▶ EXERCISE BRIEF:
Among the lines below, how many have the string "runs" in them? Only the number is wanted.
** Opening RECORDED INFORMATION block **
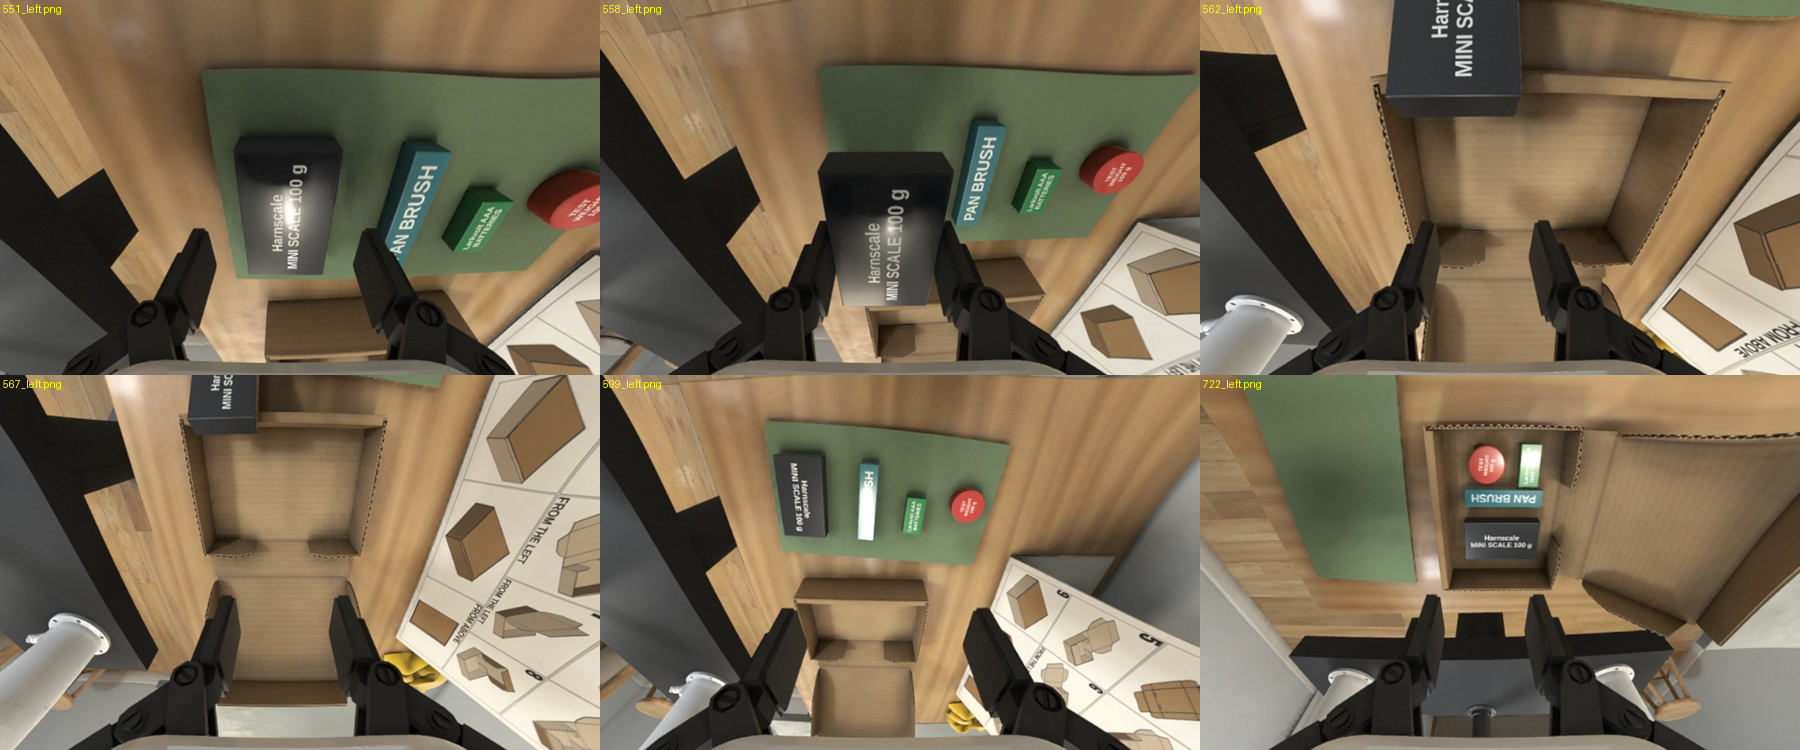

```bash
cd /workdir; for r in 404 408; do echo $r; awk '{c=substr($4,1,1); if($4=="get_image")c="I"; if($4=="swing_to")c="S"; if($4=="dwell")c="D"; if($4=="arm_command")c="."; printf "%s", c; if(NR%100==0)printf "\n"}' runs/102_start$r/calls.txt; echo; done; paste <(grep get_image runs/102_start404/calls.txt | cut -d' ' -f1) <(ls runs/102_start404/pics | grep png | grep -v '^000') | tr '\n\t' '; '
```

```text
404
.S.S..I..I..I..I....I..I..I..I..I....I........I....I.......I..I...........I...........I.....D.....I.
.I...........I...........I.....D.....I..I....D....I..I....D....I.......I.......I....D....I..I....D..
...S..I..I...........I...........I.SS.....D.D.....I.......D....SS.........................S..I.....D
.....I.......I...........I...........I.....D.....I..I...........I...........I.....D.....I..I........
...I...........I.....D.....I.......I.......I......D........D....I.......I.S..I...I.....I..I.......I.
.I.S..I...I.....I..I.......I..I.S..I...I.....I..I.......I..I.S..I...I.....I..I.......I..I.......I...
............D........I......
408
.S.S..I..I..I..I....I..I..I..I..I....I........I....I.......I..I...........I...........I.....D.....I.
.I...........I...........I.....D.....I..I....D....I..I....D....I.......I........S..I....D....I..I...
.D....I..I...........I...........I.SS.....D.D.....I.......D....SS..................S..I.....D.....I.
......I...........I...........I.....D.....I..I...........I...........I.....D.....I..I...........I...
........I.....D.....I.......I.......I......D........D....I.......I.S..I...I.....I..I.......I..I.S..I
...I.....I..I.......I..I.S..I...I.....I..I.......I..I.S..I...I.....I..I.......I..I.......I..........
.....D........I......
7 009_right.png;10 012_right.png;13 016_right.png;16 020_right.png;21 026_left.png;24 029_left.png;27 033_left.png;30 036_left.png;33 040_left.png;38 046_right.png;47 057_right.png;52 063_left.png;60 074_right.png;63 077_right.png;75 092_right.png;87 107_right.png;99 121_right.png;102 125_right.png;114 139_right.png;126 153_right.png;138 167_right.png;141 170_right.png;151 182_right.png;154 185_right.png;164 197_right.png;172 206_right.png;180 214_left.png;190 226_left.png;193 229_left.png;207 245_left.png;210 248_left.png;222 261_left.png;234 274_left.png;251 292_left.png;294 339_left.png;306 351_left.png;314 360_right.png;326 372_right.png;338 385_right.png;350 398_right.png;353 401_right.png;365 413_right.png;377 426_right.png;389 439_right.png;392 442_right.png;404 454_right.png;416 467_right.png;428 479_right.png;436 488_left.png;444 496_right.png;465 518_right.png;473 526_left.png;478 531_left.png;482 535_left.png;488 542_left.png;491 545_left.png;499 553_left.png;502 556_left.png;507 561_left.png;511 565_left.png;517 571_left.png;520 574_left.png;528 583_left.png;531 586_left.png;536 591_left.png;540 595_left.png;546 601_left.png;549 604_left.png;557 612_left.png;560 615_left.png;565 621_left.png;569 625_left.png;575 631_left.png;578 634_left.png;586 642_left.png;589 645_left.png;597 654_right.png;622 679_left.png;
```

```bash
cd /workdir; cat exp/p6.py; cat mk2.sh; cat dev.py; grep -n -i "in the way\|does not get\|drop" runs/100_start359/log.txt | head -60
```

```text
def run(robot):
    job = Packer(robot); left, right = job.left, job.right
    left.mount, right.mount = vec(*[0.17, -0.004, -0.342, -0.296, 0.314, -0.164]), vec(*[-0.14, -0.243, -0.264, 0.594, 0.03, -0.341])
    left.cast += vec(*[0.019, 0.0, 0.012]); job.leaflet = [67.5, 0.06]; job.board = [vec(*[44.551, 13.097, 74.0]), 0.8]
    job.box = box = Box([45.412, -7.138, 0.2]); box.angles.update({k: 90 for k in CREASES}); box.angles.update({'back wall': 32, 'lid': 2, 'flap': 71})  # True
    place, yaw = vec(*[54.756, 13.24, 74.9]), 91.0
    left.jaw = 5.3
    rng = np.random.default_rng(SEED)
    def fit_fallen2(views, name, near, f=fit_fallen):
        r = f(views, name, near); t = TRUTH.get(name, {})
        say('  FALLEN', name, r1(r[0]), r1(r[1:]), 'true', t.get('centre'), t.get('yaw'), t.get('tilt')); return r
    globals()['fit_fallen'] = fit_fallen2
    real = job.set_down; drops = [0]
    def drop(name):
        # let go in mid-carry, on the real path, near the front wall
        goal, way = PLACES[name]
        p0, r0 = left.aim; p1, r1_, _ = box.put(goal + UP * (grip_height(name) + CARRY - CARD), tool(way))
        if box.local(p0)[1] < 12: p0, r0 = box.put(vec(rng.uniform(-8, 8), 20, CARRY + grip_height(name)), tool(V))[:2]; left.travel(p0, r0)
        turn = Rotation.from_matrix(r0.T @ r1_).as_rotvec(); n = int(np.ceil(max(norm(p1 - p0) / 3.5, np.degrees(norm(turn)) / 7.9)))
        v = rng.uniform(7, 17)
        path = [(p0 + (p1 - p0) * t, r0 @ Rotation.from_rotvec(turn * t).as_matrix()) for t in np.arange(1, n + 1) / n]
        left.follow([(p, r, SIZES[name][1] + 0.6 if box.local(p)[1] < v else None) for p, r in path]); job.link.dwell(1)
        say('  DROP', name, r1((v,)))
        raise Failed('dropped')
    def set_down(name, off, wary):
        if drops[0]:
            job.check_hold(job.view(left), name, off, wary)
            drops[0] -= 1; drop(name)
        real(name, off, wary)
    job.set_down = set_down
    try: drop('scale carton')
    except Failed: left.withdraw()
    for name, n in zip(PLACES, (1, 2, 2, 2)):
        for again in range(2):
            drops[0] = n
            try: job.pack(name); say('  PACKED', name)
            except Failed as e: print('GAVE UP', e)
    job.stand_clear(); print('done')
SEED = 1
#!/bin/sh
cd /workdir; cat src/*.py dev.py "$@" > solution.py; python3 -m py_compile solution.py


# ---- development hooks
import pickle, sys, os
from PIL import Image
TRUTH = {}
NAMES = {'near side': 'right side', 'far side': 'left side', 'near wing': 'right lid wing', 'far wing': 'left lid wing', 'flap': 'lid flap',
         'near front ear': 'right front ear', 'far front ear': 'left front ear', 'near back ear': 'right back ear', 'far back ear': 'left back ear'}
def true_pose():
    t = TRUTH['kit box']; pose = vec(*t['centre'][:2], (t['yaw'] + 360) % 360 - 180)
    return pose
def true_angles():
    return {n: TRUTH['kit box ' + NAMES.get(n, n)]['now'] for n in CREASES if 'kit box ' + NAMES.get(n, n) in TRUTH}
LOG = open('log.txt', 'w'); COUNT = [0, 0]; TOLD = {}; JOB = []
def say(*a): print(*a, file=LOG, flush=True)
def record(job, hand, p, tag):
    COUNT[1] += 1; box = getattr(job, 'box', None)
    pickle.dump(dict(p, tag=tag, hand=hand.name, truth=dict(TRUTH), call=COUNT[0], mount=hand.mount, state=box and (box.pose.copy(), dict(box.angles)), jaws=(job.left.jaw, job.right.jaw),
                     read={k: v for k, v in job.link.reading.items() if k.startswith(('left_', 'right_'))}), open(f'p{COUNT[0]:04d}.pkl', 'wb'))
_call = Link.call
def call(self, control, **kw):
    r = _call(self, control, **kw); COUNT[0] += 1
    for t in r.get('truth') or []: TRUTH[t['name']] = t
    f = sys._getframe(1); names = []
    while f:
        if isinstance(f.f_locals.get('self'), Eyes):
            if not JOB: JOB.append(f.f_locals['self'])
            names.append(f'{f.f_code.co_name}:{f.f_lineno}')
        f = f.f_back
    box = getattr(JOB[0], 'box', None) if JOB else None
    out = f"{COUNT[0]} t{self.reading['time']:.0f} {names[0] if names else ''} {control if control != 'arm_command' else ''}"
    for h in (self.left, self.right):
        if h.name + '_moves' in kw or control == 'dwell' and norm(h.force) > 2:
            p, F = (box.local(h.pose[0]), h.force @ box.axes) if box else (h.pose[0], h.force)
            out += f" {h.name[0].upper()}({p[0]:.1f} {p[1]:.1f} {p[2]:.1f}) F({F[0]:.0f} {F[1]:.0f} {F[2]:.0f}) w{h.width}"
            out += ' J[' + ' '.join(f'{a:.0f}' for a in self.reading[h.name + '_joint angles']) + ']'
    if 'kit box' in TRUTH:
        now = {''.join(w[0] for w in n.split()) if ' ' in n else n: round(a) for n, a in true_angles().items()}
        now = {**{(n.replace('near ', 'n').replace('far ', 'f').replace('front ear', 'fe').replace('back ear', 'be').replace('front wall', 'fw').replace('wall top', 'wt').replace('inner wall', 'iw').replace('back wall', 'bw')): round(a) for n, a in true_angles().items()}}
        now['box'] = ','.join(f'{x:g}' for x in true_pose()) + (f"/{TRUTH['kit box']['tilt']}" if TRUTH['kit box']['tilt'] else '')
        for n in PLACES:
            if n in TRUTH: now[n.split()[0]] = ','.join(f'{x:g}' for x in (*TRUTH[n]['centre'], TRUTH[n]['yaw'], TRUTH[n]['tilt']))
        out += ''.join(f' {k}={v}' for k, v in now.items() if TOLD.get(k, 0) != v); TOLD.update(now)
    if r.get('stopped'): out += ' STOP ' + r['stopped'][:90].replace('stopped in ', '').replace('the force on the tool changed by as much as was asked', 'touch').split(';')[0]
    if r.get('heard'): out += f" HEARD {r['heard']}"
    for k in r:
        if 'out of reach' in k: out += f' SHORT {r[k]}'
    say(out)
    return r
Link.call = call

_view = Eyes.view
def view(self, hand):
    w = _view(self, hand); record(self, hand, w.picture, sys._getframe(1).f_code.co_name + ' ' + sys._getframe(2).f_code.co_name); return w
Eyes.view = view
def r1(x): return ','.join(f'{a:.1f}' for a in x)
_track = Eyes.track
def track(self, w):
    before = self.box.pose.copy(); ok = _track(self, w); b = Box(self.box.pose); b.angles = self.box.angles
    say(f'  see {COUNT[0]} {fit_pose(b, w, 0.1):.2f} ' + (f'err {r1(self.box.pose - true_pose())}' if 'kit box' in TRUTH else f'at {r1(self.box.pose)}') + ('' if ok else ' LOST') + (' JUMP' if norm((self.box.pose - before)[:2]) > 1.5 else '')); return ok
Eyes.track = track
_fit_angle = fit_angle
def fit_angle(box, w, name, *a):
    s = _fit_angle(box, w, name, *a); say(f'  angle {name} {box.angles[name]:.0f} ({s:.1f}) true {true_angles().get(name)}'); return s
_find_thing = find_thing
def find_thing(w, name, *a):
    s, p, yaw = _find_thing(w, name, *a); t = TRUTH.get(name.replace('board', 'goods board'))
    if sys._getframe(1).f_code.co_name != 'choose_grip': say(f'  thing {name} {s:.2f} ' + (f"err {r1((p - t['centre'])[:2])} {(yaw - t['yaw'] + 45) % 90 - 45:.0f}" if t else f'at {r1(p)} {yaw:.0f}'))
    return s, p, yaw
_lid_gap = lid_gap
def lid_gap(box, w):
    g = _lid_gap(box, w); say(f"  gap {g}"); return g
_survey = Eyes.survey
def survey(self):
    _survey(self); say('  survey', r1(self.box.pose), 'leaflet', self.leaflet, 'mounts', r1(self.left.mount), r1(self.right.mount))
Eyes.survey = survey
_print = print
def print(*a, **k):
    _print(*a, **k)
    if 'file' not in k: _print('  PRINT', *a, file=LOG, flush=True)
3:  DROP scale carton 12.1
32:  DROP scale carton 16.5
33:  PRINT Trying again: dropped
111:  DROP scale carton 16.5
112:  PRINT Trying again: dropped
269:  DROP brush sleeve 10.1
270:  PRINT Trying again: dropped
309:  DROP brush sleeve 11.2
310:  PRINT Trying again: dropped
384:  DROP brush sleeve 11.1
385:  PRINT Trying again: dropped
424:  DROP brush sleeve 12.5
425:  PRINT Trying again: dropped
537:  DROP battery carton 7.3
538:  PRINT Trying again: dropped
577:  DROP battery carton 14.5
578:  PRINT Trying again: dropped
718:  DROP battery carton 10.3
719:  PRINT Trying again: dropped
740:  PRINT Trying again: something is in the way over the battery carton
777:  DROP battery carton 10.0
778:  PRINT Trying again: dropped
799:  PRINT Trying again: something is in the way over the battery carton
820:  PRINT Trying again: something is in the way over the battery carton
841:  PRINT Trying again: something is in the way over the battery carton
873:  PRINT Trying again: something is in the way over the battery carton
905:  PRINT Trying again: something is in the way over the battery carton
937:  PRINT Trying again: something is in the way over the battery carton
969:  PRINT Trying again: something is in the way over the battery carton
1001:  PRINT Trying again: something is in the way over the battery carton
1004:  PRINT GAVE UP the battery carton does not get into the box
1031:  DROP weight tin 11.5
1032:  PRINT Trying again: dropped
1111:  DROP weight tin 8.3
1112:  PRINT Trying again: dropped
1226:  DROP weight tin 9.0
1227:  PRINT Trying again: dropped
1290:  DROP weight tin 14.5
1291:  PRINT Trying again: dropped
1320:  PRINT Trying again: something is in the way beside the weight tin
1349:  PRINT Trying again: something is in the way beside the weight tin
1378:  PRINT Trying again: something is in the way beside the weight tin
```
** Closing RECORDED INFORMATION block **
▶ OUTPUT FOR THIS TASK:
2